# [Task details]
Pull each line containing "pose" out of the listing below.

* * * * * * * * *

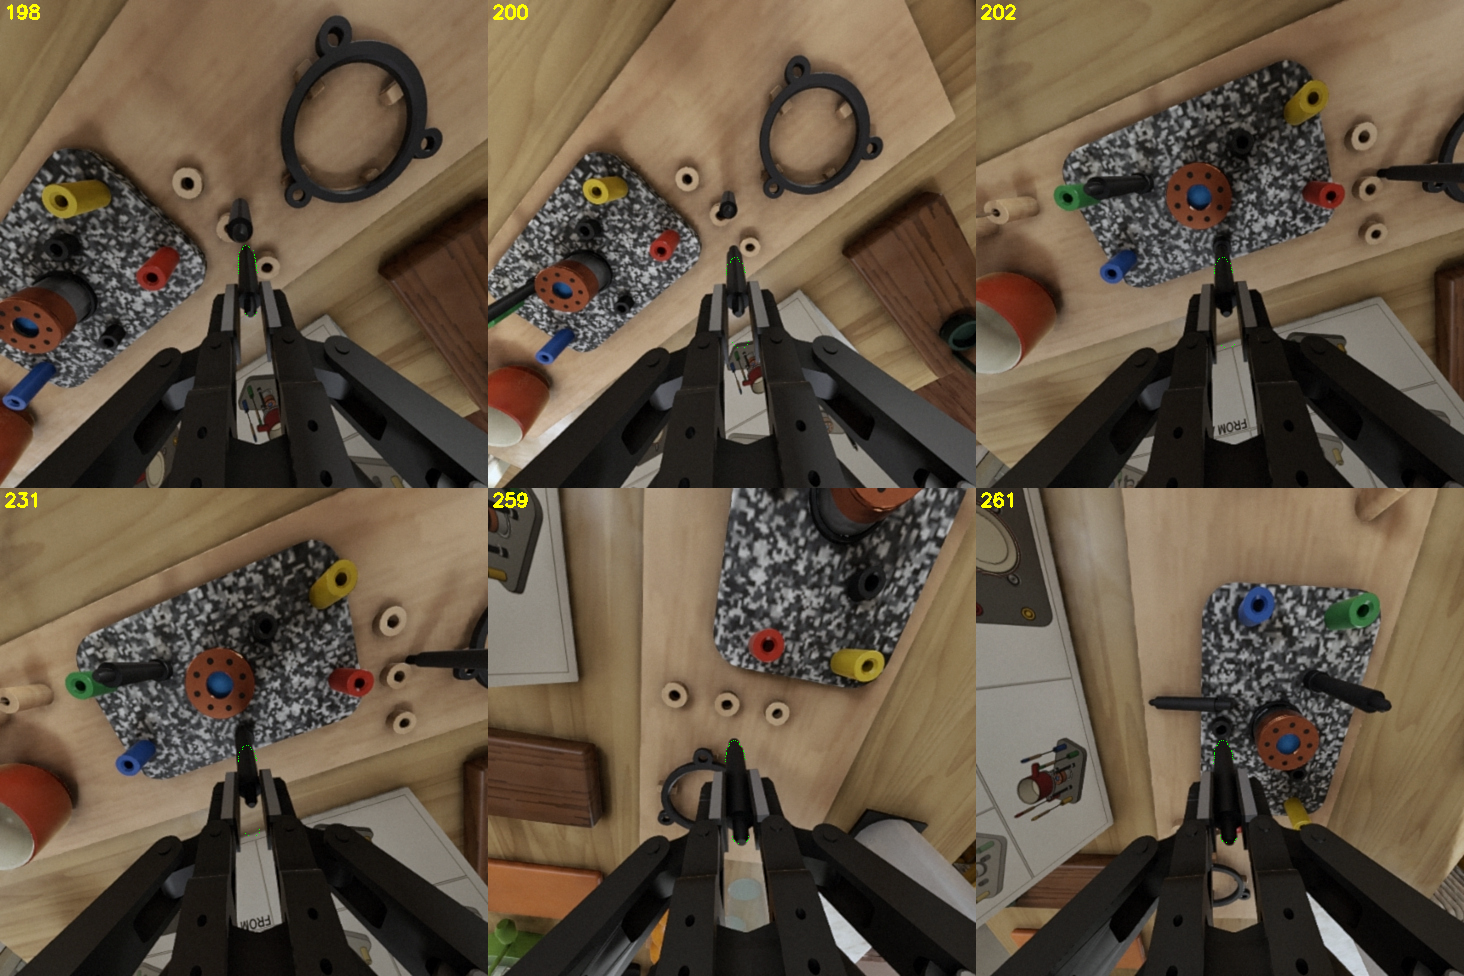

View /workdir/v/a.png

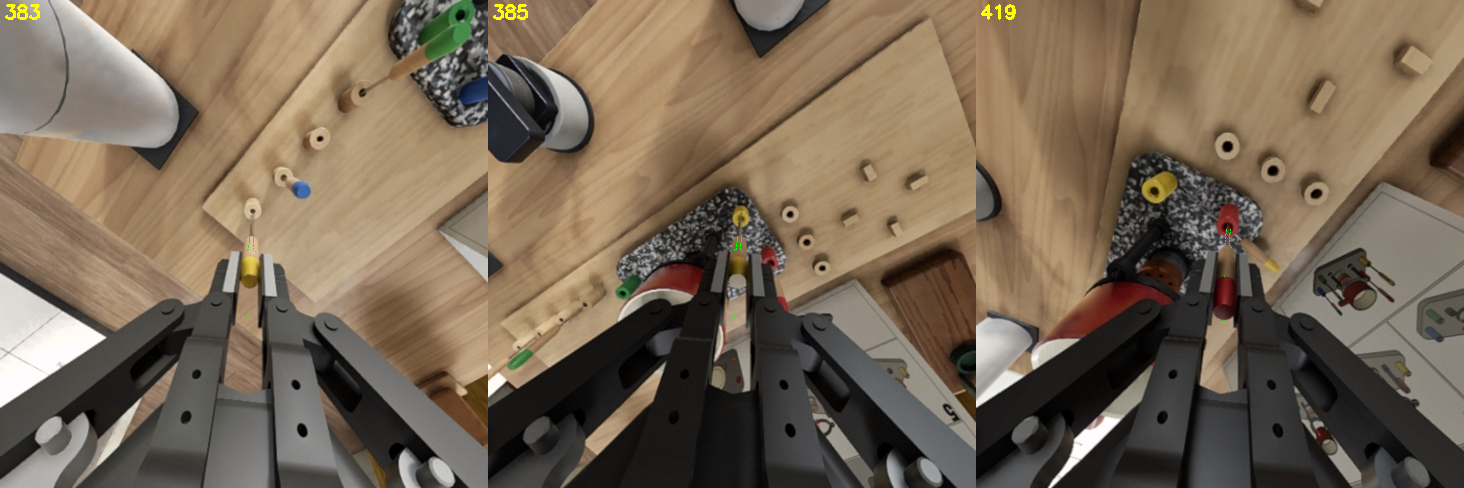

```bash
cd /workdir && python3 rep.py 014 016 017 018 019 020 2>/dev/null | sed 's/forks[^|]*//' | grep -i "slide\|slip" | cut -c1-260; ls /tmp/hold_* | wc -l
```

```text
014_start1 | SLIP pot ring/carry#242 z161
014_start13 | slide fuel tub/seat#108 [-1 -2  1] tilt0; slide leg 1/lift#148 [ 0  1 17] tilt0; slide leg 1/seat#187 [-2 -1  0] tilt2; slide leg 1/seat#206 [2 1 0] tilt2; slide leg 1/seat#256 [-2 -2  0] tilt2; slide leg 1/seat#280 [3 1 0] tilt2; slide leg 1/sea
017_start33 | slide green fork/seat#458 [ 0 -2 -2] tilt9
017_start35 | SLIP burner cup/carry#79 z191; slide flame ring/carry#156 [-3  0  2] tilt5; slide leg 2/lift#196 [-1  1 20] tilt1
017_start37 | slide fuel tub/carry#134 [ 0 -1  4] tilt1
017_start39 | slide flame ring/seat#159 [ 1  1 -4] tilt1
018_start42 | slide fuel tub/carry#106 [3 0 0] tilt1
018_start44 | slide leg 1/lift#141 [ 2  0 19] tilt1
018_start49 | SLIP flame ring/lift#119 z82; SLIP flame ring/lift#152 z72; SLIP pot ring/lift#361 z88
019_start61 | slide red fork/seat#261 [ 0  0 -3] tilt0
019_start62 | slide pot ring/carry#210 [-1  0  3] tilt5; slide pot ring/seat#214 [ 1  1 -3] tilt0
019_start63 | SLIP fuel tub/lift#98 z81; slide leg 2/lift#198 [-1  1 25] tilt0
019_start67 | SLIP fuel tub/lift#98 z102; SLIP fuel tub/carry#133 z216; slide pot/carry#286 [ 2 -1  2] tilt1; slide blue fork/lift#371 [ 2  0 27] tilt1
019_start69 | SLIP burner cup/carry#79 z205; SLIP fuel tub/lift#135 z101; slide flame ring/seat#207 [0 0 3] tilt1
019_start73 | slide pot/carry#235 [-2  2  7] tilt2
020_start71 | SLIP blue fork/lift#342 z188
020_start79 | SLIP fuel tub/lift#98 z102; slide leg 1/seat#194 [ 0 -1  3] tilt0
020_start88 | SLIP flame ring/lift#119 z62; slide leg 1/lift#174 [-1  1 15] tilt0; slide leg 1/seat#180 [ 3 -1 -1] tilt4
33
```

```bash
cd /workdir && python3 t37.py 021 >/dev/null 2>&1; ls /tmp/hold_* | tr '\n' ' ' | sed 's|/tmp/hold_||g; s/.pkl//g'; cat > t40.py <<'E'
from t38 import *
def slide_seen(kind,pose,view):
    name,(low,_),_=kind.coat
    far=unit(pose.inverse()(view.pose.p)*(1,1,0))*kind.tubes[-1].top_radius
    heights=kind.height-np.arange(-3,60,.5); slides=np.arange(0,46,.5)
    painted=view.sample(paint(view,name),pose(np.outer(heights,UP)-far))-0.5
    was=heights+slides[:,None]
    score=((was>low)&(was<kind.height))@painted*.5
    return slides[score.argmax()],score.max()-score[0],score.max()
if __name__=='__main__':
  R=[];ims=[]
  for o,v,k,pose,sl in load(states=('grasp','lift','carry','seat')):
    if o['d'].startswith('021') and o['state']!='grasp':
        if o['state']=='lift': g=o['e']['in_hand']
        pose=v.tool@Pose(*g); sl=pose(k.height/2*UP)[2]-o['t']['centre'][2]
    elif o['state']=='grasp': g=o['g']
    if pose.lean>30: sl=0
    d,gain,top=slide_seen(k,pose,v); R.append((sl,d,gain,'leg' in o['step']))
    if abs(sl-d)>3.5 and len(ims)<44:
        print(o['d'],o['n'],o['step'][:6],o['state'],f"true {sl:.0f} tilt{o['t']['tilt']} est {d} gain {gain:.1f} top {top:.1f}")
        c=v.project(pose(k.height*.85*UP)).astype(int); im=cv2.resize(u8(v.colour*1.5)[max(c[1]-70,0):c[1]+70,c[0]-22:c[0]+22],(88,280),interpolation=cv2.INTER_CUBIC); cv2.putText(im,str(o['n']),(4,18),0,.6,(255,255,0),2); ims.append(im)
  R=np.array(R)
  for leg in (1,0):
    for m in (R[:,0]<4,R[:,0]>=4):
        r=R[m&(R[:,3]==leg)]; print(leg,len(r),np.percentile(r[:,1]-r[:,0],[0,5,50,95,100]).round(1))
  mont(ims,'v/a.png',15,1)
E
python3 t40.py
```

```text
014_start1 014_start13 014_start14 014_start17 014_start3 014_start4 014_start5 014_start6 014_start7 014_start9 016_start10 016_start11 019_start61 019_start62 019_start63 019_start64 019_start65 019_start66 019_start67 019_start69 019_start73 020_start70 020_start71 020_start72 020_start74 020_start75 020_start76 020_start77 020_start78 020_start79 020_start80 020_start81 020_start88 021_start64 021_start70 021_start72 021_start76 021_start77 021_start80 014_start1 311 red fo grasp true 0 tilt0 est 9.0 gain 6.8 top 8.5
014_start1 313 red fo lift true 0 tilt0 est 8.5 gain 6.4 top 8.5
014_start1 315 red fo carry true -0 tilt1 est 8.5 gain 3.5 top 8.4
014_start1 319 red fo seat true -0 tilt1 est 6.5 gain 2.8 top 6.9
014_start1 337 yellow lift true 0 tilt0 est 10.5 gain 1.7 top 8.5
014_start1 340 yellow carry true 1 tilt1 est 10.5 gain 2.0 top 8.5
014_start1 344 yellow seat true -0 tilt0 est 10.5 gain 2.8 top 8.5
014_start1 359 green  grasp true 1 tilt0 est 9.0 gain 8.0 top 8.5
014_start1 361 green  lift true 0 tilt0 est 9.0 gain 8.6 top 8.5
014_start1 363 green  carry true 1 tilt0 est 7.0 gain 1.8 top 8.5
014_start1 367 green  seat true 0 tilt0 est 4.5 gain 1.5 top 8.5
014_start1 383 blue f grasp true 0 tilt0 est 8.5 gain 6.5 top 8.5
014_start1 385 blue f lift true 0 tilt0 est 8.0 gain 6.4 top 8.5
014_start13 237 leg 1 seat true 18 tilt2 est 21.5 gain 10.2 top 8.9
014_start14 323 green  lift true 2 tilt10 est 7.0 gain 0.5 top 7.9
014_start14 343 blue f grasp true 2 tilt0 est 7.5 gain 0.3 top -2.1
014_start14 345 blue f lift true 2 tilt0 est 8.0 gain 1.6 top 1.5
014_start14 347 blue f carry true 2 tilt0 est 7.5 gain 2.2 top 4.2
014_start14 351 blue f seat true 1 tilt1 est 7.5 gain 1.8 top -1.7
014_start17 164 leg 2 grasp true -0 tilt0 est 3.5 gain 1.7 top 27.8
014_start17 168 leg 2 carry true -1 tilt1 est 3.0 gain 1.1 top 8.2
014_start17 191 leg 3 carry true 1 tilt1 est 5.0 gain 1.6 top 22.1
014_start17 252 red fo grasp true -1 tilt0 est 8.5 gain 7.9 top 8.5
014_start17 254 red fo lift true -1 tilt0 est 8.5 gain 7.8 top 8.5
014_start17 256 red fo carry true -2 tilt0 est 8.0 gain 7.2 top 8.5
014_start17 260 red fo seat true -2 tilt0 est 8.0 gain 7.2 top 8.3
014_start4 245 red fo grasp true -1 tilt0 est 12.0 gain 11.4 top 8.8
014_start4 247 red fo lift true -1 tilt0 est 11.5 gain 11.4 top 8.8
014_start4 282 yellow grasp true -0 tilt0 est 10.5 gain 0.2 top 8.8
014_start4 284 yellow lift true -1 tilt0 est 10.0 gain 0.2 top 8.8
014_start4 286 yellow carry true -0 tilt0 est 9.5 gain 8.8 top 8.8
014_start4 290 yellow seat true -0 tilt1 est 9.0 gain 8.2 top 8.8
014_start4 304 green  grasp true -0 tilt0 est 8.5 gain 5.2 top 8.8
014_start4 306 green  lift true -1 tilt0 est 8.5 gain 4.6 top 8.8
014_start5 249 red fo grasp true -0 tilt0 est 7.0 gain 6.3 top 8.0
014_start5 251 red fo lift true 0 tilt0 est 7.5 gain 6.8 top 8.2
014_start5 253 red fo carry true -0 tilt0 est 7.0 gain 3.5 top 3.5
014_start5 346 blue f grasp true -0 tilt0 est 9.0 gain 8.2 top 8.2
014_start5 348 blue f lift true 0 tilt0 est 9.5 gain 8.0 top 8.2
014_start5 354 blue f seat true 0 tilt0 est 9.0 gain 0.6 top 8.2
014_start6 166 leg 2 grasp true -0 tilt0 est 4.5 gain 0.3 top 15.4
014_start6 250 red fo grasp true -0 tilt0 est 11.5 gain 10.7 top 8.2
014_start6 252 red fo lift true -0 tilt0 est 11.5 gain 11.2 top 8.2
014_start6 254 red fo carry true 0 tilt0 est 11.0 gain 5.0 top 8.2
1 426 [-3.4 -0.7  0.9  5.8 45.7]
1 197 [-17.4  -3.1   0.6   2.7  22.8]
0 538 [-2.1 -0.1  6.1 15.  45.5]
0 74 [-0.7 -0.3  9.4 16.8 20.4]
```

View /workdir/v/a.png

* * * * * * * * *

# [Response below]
def slide_seen(kind,pose,view):
    far=unit(pose.inverse()(view.pose.p)*(1,1,0))*kind.tubes[-1].top_radius
    painted=view.sample(paint(view,name),pose(np.outer(heights,UP)-far))-0.5
  for o,v,k,pose,sl in load(states=('grasp','lift','carry','seat')):
        pose=v.tool@Pose(*g); sl=pose(k.height/2*UP)[2]-o['t']['centre'][2]
    if pose.lean>30: sl=0
    d,gain,top=slide_seen(k,pose,v); R.append((sl,d,gain,'leg' in o['step']))
        c=v.project(pose(k.height*.85*UP)).astype(int); im=cv2.resize(u8(v.colour*1.5)[max(c[1]-70,0):c[1]+70,c[0]-22:c[0]+22],(88,280),interpolation=cv2.INTER_CUBIC); cv2.putText(im,str(o['n']),(4,18),0,.6,(255,255,0),2); ims.append(im)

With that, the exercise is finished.